Exactly a century before Amazon founder Jeff Bezos announced he was moving to an exclusive island enclave just outside the Miami city limits, a land rush in Florida was underway during the Roaring '20s.
Laying the groundwork for the land rush was the New York-born “Father of Miami” Henry Flagler, a founder of Standard Oil, whose completion of the Florida East Coast Railway in 1896 opened southeast Florida to tourists for the first time.
After the outbreak of World War I, many wealthy Americans who were used to vacationing in the French Riviera began frequenting the resort communities sprouting up in Miami and Palm Beach, creating the American Riviera.
During the great boom, developers began building islands in Biscayne Bay and connecting them with a series of bridges called the “Venetian Causeway,” says historian Seth Bramson, author of “33154: The Story of Bal Harbour, Bay Harbor Islands, Indian Creek Village and Surfside”
More:Amazon founder billionaire Jeff Bezos announces he's leaving Seattle, moving to Miami, Florida
Work also had begun north of the Venetian Causeway by the Shoreland Co. to build one of the largest manmade islands out of a mangrove swamp, a 600-acre project then tentatively called the Miami Shores Island.
“They felt that they could do very well making money with a recreation island, which they would call Miami Shores Island,” says Bramson, a professor at Barry University in Miami. “They would have tennis courts. They would have golf, they would have recreation that people would pay and so they would make money.”
However, a year into the project, the Great Miami Hurricane of 1926 sent the Shoreland Co. into bankruptcy.
By then, close to 300 acres of the swamp had been developed into a barrier island. In 1928, a group of Midwestern millionaires bought the island from the government and the following year, a golf course and a red-tiled Mediterranean-style club opened. A two-lane bridge connected the island by road through the Town of Surfside.
Though the country was going through the Great Depression, several wealthy Americans built mansions near the clubhouse, says Bramson.
In 1939, getting wind of the fact that the Town of Surfside was discussing the possibility of annexing the island at its council meetings, the island’s residents took advantage of a now-defunct state law, which permitted any group of 25 or more people living relatively contiguously to form a municipality, according to Bramson.
The island was incorporated as Indian Village Creek on May 19, 1939.
The village, which has about 85 residents, now operates under a mayor-council form of government and has its own police department.
“It is a beautifully kept place, the homes, the public streets, everything is picture perfect. And that's what they want. That's what they're entitled to,” says Bramson, who’s visited the island a few times. His late wife, a baker, had clients on the island.

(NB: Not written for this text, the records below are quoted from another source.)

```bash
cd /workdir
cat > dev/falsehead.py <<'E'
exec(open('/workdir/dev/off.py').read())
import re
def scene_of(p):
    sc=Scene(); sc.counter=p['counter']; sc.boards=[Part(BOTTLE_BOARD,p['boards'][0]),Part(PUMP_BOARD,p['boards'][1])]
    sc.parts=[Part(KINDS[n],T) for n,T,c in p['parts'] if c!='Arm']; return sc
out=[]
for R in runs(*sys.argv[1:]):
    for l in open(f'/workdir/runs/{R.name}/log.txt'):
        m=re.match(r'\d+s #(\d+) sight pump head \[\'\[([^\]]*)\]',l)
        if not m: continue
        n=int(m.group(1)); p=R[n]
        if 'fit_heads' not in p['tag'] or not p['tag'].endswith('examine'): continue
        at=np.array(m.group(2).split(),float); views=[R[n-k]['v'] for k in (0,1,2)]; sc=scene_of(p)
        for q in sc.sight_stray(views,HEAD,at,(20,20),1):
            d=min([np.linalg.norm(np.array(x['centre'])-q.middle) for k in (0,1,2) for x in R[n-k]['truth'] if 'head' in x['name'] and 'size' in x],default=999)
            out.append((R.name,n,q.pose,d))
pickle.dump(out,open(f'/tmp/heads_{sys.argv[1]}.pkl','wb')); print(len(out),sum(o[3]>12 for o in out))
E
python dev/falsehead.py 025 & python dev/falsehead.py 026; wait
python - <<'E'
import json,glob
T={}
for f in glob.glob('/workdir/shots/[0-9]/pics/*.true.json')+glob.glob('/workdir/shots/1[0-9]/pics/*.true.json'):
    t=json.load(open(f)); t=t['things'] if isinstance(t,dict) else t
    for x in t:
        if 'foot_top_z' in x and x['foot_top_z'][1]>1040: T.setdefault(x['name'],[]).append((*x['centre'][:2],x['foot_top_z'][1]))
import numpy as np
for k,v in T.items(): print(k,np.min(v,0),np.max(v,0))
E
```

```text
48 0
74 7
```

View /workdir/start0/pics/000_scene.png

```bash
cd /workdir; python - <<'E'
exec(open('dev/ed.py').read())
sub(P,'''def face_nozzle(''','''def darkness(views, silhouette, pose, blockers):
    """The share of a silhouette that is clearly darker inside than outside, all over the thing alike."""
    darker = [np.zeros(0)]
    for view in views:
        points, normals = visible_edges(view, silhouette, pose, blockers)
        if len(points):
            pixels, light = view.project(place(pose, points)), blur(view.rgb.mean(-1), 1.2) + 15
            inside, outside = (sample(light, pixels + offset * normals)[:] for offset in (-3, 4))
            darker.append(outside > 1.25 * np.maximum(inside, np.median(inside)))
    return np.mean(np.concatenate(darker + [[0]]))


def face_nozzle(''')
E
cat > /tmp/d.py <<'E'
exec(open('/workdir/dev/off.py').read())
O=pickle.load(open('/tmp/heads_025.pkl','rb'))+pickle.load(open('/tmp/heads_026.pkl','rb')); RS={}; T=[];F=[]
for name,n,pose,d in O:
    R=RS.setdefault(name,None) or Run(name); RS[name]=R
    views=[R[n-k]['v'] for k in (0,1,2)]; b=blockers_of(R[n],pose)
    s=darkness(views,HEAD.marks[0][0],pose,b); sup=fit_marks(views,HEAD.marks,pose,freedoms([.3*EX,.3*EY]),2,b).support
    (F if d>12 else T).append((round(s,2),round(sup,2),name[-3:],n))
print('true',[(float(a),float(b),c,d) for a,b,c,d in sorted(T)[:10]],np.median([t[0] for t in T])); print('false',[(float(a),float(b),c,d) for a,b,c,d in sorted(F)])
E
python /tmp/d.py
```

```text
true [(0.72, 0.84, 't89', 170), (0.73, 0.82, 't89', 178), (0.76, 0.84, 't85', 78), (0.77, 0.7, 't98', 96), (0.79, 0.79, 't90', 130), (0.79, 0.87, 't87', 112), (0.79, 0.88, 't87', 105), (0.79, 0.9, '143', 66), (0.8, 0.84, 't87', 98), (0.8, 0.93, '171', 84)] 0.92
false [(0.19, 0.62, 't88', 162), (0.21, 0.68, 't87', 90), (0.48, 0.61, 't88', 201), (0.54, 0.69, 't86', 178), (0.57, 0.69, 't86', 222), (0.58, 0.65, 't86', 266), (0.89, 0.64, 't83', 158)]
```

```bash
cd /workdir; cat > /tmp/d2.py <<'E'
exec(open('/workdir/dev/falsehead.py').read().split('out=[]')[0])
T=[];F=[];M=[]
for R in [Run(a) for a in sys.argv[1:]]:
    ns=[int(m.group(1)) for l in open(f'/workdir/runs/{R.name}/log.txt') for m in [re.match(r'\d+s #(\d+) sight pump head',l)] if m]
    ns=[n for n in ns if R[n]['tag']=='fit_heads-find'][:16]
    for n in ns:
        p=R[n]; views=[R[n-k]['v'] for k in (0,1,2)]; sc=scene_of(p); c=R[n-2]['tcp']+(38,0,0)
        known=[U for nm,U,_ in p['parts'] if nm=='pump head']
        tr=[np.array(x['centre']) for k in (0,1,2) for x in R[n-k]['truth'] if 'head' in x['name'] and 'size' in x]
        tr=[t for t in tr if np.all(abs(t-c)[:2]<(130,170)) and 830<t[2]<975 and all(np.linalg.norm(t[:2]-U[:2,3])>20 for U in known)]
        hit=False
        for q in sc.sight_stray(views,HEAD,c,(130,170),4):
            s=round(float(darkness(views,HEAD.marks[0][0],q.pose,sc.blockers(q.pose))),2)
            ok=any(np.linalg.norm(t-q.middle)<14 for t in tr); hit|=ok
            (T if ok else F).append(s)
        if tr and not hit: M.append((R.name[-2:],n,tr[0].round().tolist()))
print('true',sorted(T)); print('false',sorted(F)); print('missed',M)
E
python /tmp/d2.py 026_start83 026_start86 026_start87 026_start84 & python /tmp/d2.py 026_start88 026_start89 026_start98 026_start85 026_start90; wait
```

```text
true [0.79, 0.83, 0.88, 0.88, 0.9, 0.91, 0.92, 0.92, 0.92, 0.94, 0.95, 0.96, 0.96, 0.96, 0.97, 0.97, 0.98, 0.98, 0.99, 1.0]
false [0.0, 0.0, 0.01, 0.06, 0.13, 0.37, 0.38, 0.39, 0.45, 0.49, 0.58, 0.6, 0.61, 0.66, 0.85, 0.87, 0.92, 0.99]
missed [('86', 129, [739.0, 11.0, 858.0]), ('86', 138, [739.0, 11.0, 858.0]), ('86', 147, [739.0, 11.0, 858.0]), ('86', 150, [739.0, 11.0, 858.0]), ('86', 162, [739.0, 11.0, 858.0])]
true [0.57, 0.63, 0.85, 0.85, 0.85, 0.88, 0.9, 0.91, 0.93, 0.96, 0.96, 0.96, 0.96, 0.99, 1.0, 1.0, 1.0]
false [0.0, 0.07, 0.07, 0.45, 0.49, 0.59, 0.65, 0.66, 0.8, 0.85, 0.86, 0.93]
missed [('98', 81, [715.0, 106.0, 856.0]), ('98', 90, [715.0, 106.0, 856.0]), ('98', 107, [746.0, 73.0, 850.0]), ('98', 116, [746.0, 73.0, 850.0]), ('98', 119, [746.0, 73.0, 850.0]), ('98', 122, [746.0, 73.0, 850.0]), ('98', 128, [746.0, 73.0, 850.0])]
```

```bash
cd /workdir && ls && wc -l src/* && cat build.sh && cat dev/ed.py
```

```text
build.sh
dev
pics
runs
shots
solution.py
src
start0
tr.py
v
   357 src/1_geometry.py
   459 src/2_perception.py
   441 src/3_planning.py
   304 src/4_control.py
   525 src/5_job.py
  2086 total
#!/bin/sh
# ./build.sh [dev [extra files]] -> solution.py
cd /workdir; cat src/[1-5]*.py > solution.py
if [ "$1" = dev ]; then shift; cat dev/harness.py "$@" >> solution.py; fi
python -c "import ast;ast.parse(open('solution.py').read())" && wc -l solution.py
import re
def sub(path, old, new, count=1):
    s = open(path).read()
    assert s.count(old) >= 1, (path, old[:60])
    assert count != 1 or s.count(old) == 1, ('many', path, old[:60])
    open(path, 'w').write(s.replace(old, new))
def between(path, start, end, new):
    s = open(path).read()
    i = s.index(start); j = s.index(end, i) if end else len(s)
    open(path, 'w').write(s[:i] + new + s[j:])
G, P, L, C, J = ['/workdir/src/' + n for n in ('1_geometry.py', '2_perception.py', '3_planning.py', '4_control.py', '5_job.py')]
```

Bezos owns two homes on the island: one that he bought in October for $79 million and a neighboring estate for $68 million, according to Bloomberg News.
Other A-list celebrities living in the so-called "Billionaire Bunker" are NFL legend Tom Brady, singer Julio Iglesias, investor Carl Icahn, Ivanka Trump and Jared Kushner.
The privately owned, exclusive residential enclave includes 41 platted waterfront residential home sites (which are owned by 36 property owners with 29 estate homes as of Dec. 31, 2017), according to the village website.
“It appeals to people who want complete privacy because even the road leading to the island is completely private,” says Lourdes Alatreste, a real estate agent in Miami who specializes in luxury properties.